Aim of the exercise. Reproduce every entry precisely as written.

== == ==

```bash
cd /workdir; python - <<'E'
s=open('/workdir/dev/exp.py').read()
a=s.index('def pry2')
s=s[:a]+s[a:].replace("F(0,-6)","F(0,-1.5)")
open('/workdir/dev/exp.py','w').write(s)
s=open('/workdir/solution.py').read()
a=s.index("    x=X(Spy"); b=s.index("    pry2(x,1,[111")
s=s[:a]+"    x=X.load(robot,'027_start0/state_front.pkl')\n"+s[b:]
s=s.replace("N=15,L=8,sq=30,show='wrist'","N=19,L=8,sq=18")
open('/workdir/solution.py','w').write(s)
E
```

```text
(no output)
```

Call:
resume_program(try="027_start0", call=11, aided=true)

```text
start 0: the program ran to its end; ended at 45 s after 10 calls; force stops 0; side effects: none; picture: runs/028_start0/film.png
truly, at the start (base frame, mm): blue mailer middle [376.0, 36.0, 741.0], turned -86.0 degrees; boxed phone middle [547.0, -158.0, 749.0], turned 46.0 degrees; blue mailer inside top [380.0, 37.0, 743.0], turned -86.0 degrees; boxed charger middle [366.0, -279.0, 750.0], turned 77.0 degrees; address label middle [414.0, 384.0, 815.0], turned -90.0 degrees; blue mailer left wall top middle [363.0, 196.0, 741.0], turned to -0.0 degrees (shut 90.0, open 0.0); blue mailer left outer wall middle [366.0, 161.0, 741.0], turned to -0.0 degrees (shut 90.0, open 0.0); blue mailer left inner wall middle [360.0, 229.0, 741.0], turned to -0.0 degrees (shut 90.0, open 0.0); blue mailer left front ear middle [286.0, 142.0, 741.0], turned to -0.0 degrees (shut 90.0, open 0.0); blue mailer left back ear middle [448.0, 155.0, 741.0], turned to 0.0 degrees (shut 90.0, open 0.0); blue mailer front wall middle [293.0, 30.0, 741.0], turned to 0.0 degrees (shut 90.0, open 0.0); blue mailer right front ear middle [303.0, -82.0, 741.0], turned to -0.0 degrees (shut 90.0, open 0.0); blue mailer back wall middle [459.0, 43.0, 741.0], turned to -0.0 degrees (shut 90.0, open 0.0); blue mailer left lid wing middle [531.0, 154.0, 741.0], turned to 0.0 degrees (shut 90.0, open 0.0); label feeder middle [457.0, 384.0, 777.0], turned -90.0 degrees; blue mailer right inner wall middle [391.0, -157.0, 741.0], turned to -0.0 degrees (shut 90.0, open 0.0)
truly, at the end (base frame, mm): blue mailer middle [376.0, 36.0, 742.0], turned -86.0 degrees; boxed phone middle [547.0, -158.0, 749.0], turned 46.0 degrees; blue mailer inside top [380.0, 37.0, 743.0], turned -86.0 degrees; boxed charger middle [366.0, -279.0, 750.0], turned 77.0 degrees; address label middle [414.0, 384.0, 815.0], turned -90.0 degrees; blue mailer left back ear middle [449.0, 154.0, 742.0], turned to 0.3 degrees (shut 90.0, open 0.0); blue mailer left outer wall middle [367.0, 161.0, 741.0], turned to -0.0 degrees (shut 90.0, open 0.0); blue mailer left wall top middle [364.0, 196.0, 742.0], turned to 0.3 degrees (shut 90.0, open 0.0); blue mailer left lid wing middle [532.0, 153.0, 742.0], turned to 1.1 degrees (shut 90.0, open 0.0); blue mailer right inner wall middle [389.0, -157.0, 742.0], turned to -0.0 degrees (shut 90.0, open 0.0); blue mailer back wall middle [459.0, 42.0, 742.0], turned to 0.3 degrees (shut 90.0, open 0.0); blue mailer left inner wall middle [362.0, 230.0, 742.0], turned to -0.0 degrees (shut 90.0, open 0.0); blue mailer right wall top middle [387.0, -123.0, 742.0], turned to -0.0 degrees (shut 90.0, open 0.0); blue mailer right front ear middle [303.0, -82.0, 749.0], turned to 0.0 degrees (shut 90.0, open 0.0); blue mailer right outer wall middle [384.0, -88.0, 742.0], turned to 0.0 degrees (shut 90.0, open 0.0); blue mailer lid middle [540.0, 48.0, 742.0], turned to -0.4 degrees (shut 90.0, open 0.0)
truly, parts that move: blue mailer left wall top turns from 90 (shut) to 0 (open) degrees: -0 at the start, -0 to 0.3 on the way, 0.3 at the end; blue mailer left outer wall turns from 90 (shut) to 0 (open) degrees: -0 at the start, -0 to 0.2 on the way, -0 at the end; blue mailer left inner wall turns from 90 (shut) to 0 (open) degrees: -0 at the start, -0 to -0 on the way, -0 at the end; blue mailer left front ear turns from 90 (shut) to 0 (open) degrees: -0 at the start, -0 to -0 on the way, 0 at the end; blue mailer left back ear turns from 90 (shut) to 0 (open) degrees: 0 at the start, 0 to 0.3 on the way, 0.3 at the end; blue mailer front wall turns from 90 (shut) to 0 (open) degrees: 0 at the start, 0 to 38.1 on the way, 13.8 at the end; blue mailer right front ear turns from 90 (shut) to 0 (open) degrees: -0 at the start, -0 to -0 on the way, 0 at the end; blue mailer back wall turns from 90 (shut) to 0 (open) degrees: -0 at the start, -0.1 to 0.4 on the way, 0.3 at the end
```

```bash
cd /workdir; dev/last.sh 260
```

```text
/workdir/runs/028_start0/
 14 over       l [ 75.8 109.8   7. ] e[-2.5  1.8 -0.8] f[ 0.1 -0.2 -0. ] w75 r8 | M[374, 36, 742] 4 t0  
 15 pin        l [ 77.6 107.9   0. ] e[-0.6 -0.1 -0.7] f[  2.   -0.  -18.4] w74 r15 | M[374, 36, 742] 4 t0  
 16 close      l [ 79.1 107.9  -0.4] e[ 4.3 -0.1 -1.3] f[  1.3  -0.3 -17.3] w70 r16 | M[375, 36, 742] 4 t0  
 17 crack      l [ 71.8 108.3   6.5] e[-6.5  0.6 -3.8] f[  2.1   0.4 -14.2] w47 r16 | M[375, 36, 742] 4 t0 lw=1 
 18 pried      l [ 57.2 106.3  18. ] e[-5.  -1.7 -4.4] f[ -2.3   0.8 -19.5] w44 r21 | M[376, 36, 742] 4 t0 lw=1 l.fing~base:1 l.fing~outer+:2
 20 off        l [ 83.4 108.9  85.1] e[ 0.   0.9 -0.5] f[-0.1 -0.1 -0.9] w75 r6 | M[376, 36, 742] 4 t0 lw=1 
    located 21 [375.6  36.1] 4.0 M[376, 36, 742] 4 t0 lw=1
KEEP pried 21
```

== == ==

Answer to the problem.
```bash
cd /workdir; python - <<'E'
s=open('/workdir/dev/exp.py').read()
a=s.index('def pry2')
s=s[:a]+s[a:].replace("F(0,-6)","F(0,-1.5)")
open('/workdir/dev/exp.py','w').write(s)
s=open('/workdir/solution.py').read()
a=s.index("    x=X(Spy"); b=s.index("    pry2(x,1,[111")
s=s[:a]+"    x=X.load(robot,'027_start0/state_front.pkl')\n"+s[b:]
s=s.replace("N=15,L=8,sq=30,show='wrist'","N=19,L=8,sq=18")
open('/workdir/solution.py','w').write(s)
E
```

```text
(no output)
```

Call:
resume_program(try="027_start0", call=11, aided=true)

```text
start 0: the program ran to its end; ended at 45 s after 10 calls; force stops 0; side effects: none; picture: runs/028_start0/film.png
truly, at the start (base frame, mm): blue mailer middle [376.0, 36.0, 741.0], turned -86.0 degrees; boxed phone middle [547.0, -158.0, 749.0], turned 46.0 degrees; blue mailer inside top [380.0, 37.0, 743.0], turned -86.0 degrees; boxed charger middle [366.0, -279.0, 750.0], turned 77.0 degrees; address label middle [414.0, 384.0, 815.0], turned -90.0 degrees; blue mailer left wall top middle [363.0, 196.0, 741.0], turned to -0.0 degrees (shut 90.0, open 0.0); blue mailer left outer wall middle [366.0, 161.0, 741.0], turned to -0.0 degrees (shut 90.0, open 0.0); blue mailer left inner wall middle [360.0, 229.0, 741.0], turned to -0.0 degrees (shut 90.0, open 0.0); blue mailer left front ear middle [286.0, 142.0, 741.0], turned to -0.0 degrees (shut 90.0, open 0.0); blue mailer left back ear middle [448.0, 155.0, 741.0], turned to 0.0 degrees (shut 90.0, open 0.0); blue mailer front wall middle [293.0, 30.0, 741.0], turned to 0.0 degrees (shut 90.0, open 0.0); blue mailer right front ear middle [303.0, -82.0, 741.0], turned to -0.0 degrees (shut 90.0, open 0.0); blue mailer back wall middle [459.0, 43.0, 741.0], turned to -0.0 degrees (shut 90.0, open 0.0); blue mailer left lid wing middle [531.0, 154.0, 741.0], turned to 0.0 degrees (shut 90.0, open 0.0); label feeder middle [457.0, 384.0, 777.0], turned -90.0 degrees; blue mailer right inner wall middle [391.0, -157.0, 741.0], turned to -0.0 degrees (shut 90.0, open 0.0)
truly, at the end (base frame, mm): blue mailer middle [376.0, 36.0, 742.0], turned -86.0 degrees; boxed phone middle [547.0, -158.0, 749.0], turned 46.0 degrees; blue mailer inside top [380.0, 37.0, 743.0], turned -86.0 degrees; boxed charger middle [366.0, -279.0, 750.0], turned 77.0 degrees; address label middle [414.0, 384.0, 815.0], turned -90.0 degrees; blue mailer left back ear middle [449.0, 154.0, 742.0], turned to 0.3 degrees (shut 90.0, open 0.0); blue mailer left outer wall middle [367.0, 161.0, 741.0], turned to -0.0 degrees (shut 90.0, open 0.0); blue mailer left wall top middle [364.0, 196.0, 742.0], turned to 0.3 degrees (shut 90.0, open 0.0); blue mailer left lid wing middle [532.0, 153.0, 742.0], turned to 1.1 degrees (shut 90.0, open 0.0); blue mailer right inner wall middle [389.0, -157.0, 742.0], turned to -0.0 degrees (shut 90.0, open 0.0); blue mailer back wall middle [459.0, 42.0, 742.0], turned to 0.3 degrees (shut 90.0, open 0.0); blue mailer left inner wall middle [362.0, 230.0, 742.0], turned to -0.0 degrees (shut 90.0, open 0.0); blue mailer right wall top middle [387.0, -123.0, 742.0], turned to -0.0 degrees (shut 90.0, open 0.0); blue mailer right front ear middle [303.0, -82.0, 749.0], turned to 0.0 degrees (shut 90.0, open 0.0); blue mailer right outer wall middle [384.0, -88.0, 742.0], turned to 0.0 degrees (shut 90.0, open 0.0); blue mailer lid middle [540.0, 48.0, 742.0], turned to -0.4 degrees (shut 90.0, open 0.0)
truly, parts that move: blue mailer left wall top turns from 90 (shut) to 0 (open) degrees: -0 at the start, -0 to 0.3 on the way, 0.3 at the end; blue mailer left outer wall turns from 90 (shut) to 0 (open) degrees: -0 at the start, -0 to 0.2 on the way, -0 at the end; blue mailer left inner wall turns from 90 (shut) to 0 (open) degrees: -0 at the start, -0 to -0 on the way, -0 at the end; blue mailer left front ear turns from 90 (shut) to 0 (open) degrees: -0 at the start, -0 to -0 on the way, 0 at the end; blue mailer left back ear turns from 90 (shut) to 0 (open) degrees: 0 at the start, 0 to 0.3 on the way, 0.3 at the end; blue mailer front wall turns from 90 (shut) to 0 (open) degrees: 0 at the start, 0 to 38.1 on the way, 13.8 at the end; blue mailer right front ear turns from 90 (shut) to 0 (open) degrees: -0 at the start, -0 to -0 on the way, 0 at the end; blue mailer back wall turns from 90 (shut) to 0 (open) degrees: -0 at the start, -0.1 to 0.4 on the way, 0.3 at the end
```

```bash
cd /workdir; dev/last.sh 260
```

```text
/workdir/runs/028_start0/
 14 over       l [ 75.8 109.8   7. ] e[-2.5  1.8 -0.8] f[ 0.1 -0.2 -0. ] w75 r8 | M[374, 36, 742] 4 t0  
 15 pin        l [ 77.6 107.9   0. ] e[-0.6 -0.1 -0.7] f[  2.   -0.  -18.4] w74 r15 | M[374, 36, 742] 4 t0  
 16 close      l [ 79.1 107.9  -0.4] e[ 4.3 -0.1 -1.3] f[  1.3  -0.3 -17.3] w70 r16 | M[375, 36, 742] 4 t0  
 17 crack      l [ 71.8 108.3   6.5] e[-6.5  0.6 -3.8] f[  2.1   0.4 -14.2] w47 r16 | M[375, 36, 742] 4 t0 lw=1 
 18 pried      l [ 57.2 106.3  18. ] e[-5.  -1.7 -4.4] f[ -2.3   0.8 -19.5] w44 r21 | M[376, 36, 742] 4 t0 lw=1 l.fing~base:1 l.fing~outer+:2
 20 off        l [ 83.4 108.9  85.1] e[ 0.   0.9 -0.5] f[-0.1 -0.1 -0.9] w75 r6 | M[376, 36, 742] 4 t0 lw=1 
    located 21 [375.6  36.1] 4.0 M[376, 36, 742] 4 t0 lw=1
KEEP pried 21
```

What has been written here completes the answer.